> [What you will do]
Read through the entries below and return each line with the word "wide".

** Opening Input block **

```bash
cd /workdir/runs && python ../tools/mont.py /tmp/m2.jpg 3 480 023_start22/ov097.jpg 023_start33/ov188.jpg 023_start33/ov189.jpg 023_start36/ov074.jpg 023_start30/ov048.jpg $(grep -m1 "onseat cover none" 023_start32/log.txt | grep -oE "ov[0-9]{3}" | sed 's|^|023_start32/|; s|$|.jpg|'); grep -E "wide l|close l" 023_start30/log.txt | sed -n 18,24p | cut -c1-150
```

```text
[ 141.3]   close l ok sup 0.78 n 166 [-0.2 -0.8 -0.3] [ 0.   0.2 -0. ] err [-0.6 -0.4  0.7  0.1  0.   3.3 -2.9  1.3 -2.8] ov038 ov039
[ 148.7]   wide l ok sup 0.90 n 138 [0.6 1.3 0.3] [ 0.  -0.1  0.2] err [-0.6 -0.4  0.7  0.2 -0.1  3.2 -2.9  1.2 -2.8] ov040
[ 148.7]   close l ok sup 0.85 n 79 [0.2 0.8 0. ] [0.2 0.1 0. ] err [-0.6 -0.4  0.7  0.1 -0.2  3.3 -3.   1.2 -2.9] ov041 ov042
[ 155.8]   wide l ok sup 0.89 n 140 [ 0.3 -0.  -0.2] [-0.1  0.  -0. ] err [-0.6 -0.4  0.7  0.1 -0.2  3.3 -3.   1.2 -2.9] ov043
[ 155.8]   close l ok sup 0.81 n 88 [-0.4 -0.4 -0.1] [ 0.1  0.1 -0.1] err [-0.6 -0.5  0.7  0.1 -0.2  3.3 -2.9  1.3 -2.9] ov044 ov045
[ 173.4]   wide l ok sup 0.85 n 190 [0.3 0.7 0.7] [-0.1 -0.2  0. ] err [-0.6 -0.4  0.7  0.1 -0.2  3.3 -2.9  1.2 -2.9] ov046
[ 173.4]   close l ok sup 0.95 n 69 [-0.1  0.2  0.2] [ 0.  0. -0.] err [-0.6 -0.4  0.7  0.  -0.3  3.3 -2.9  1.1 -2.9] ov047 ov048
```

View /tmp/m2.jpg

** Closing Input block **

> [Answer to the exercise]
cd /workdir/runs && python ../tools/mont.py /tmp/m2.jpg 3 480 023_start22/ov097.jpg 023_start33/ov188.jpg 023_start33/ov189.jpg 023_start36/ov074.jpg 023_start30/ov048.jpg $(grep -m1 "onseat cover none" 023_start32/log.txt | grep -oE "ov[0-9]{3}" | sed 's|^|023_start32/|; s|$|.jpg|'); grep -E "wide l|close l" 023_start30/log.txt | sed -n 18,24p | cut -c1-150
[ 148.7]   wide l ok sup 0.90 n 138 [0.6 1.3 0.3] [ 0.  -0.1  0.2] err [-0.6 -0.4  0.7  0.2 -0.1  3.2 -2.9  1.2 -2.8] ov040
[ 155.8]   wide l ok sup 0.89 n 140 [ 0.3 -0.  -0.2] [-0.1  0.  -0. ] err [-0.6 -0.4  0.7  0.1 -0.2  3.3 -3.   1.2 -2.9] ov043
[ 173.4]   wide l ok sup 0.85 n 190 [0.3 0.7 0.7] [-0.1 -0.2  0. ] err [-0.6 -0.4  0.7  0.1 -0.2  3.3 -2.9  1.2 -2.9] ov046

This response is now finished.